The Los Angeles Times headline screamed: ROCKET SCIENTIST KILLED IN PASADENA EXPLOSION. The man known as Jack Parsons, a maverick rocketeer who helped transform a derided sci-fi plotline into actuality, was at first mourned as a scientific prodigy. But reporters soon uncovered a more shocking story: Parsons had been a devotee of the city’s occult scene.
Fueled by childhood dreams of space flight, Parsons was a leader of the motley band of enthusiastic young men who founded the Jet Propulsion Laboratory, a cornerstone of the American space program. But Parsons’s wild imagination also led him into a world of incantations and orgiastic rituals - if he could make rocketry a reality, why not black magic?
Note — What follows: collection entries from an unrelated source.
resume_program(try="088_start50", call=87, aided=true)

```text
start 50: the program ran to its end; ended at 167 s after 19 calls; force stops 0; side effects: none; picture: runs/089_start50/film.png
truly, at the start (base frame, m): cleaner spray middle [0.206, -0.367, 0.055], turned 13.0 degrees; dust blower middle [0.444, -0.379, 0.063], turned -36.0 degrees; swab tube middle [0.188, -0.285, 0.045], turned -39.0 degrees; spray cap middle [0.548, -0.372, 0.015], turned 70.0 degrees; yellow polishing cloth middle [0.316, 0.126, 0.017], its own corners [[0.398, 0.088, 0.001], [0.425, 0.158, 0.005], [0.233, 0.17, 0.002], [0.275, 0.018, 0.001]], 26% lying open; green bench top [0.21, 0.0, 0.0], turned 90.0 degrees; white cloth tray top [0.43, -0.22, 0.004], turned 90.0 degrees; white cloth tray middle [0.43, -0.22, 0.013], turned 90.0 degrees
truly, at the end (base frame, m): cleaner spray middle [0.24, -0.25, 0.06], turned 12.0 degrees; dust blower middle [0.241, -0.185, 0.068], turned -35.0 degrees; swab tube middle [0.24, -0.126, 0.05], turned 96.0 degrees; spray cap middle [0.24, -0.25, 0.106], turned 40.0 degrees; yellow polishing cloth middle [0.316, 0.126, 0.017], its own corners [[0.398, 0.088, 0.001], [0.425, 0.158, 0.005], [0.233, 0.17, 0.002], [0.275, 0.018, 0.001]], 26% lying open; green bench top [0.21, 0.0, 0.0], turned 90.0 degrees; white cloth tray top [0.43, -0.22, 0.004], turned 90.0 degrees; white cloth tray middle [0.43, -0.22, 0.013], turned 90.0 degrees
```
George Pendle re-creates the world of John Parsons in this dazzling portrait of prewar superstition, cold war paranoia, and futuristic possibility. Peopled with such formidable real-life figures as Howard Hughes, Aleister Crowley, L. Ron Hubbard, and Robert Heinlein, Strange Angel explores the unruly consequences of genius.
The basis for a new miniseries created by Mark Heyman and produced by Ridley Scott, this biography “vividly tells the story of a mysterious and forgotten man who embodied the contradictions of his time . . . when science fiction crashed into science fact. . . . [It] would make a compelling work of fiction if it weren’t so astonishingly true” (Publishers Weekly).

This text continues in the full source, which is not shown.